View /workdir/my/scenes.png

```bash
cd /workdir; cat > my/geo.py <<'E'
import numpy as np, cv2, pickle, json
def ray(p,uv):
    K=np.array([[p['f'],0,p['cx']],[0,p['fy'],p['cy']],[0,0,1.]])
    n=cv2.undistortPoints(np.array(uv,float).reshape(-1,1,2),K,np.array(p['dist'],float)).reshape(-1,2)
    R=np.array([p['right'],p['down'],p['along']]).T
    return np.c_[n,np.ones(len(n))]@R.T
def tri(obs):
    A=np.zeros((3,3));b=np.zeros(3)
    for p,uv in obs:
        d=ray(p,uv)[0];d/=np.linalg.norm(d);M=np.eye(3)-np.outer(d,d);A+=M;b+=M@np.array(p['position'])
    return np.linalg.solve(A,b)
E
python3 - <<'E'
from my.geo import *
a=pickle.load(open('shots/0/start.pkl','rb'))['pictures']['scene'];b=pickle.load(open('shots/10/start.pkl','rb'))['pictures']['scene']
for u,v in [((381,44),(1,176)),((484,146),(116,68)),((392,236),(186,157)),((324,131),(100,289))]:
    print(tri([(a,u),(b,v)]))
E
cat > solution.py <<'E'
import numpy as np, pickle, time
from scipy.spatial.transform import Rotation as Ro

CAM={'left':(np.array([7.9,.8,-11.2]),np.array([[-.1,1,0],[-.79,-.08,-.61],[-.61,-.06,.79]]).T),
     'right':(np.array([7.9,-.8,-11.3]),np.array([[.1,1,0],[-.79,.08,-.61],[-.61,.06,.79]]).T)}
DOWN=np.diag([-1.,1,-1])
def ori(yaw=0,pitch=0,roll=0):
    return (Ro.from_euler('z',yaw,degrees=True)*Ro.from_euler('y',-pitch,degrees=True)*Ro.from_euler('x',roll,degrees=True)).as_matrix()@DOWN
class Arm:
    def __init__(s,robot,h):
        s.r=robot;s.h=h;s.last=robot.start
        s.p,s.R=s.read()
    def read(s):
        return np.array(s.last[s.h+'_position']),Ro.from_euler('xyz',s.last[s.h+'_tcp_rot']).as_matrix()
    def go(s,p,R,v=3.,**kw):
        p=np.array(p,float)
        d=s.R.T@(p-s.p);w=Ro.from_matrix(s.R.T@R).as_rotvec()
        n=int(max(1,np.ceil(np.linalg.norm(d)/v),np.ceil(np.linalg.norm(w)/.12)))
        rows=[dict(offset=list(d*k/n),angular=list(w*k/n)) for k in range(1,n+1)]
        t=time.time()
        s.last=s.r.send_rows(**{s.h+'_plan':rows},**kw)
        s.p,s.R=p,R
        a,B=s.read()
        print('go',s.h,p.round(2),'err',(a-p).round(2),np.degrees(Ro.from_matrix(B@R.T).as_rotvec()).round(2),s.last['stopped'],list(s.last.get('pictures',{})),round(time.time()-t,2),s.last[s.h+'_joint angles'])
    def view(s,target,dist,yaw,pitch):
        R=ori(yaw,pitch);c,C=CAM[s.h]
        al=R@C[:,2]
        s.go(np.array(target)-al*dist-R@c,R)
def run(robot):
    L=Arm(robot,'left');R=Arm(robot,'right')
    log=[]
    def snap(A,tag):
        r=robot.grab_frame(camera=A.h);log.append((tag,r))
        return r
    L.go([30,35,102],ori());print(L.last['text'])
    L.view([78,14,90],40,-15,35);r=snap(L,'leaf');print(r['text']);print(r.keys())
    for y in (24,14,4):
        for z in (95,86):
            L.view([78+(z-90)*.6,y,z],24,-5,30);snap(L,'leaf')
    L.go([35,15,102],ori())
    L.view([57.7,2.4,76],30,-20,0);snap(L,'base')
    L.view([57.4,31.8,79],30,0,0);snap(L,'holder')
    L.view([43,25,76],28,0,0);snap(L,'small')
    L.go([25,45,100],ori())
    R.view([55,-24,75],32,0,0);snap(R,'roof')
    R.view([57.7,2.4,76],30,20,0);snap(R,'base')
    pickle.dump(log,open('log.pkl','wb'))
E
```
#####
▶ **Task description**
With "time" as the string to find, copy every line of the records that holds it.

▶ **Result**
import numpy as np, pickle, time
        t=time.time()
        print('go',s.h,p.round(2),'err',(a-p).round(2),np.degrees(Ro.from_matrix(B@R.T).as_rotvec()).round(2),s.last['stopped'],list(s.last.get('pictures',{})),round(time.time()-t,2),s.last[s.h+'_joint angles'])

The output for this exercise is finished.